” I’ve used such a lot of my blue silks.”
” What did you think about … my fright?”
“All that work would have been in vain.”
” Who told you about it?”
” But it would have done for some other baby. There are always babies.” Her eyes widened and she went on: “Perhaps Luke’s. I wonder if Luke will have good babies?”
” Please don’t talk about my child as though it will never be born,” I said sharply.
She recoiled as though I had struck her.
” It made you angry,” she said. ” People are angry when they are frightened.”
“I’m not frightened.”
” Are you angry?”
” When you talk like that about my baby.”
“Then you’re frightened, because angry people are really frightened people.”
I changed the subject.
“The coverlet is lovely. My baby will like it.”
She smiled, well pleased.
” I went to see your sister a few days ago. She told me about a Christmas-time when Matthew dressed up.”
She put her hand to her mouth and began to laugh. ” They quarrelled so,” she said. ” She made his nose bleed. It went all over his jacket.
Our governess was cross. They had nothing but bread and water for a whole day. He’d dressed up, you see . to frighten her. ” She looked at me. her brows puckered; I could see that she was struck by the similarity of the incidents. ” What are you going to do, Hagar?
What are you going to do about . the monk? “
I did not remind her that I was Catherine. Instead I said:
” I want to see if I can find the clothes.”
” I know where the hat is,” she said. ” I was there when he found it.”
” Do you know where the monk’s robe is?”
She turned to me, startled. ” Monk’s robe? I never saw it. There is no monk’s robe. Matthew found the hat and he said he was going to frighten her when she was asleep. It was a hat with such a lovely feather. It’s still in the chest.”
” Where is the chest?”
“You know, Hagar. In that little room near the school room.”
” Let us go and look at it.”
” Are you going to dress up and frighten Matthew?”
” I’m not going to dress up. I merely want to see the clothes.”

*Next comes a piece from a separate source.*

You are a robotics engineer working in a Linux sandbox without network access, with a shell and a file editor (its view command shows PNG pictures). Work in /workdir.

” All right, she said. ” Come on. “
So she led the way. We went through the schoolroom and past the nurseries till we came to a door at the end of a corridor. She threw this open. There was a smell of age as though the place had not been ventilated for years. I saw several large chests, some pictures stacked against the walls, and odd pieces of furniture.
” Mother changed the Revels when she came here,” mused Sarah. ” She said we were overcrowded with furniture. She put some here … and some in other places…. It’s been here ever since.”
” Let us look at the clothes.”
I saw that there was a film of dust on everything, and I looked intently about me, for if anyone had been at these chests recently would they not have left some mark in the dust?
I saw an imprint on the top of a chest which was Sarah’s, and she was now ruefully looking at her hands.
” The dust,” she said. ” No one’s been in here for a very long time.
Perhaps not since we were children. “
It was not easy to lift the lid, as the thing was not only heavy but stiff; but we managed between us.
I looked down at the garments which were there. Gowns, shoes, cloaks, and there was the hat itself on which Sarah seized with a cry of triumph.
She put it on her head and she looked as though she had stepped right out of the picture gallery.
” Hagar must have had a fright,” I said.
“Hagar wouldn’t be frightened long.” She was looking at me intently.
“Some people are not frightened for long. For a while they are and then … they stop being frightened. You are like that, Hagar.”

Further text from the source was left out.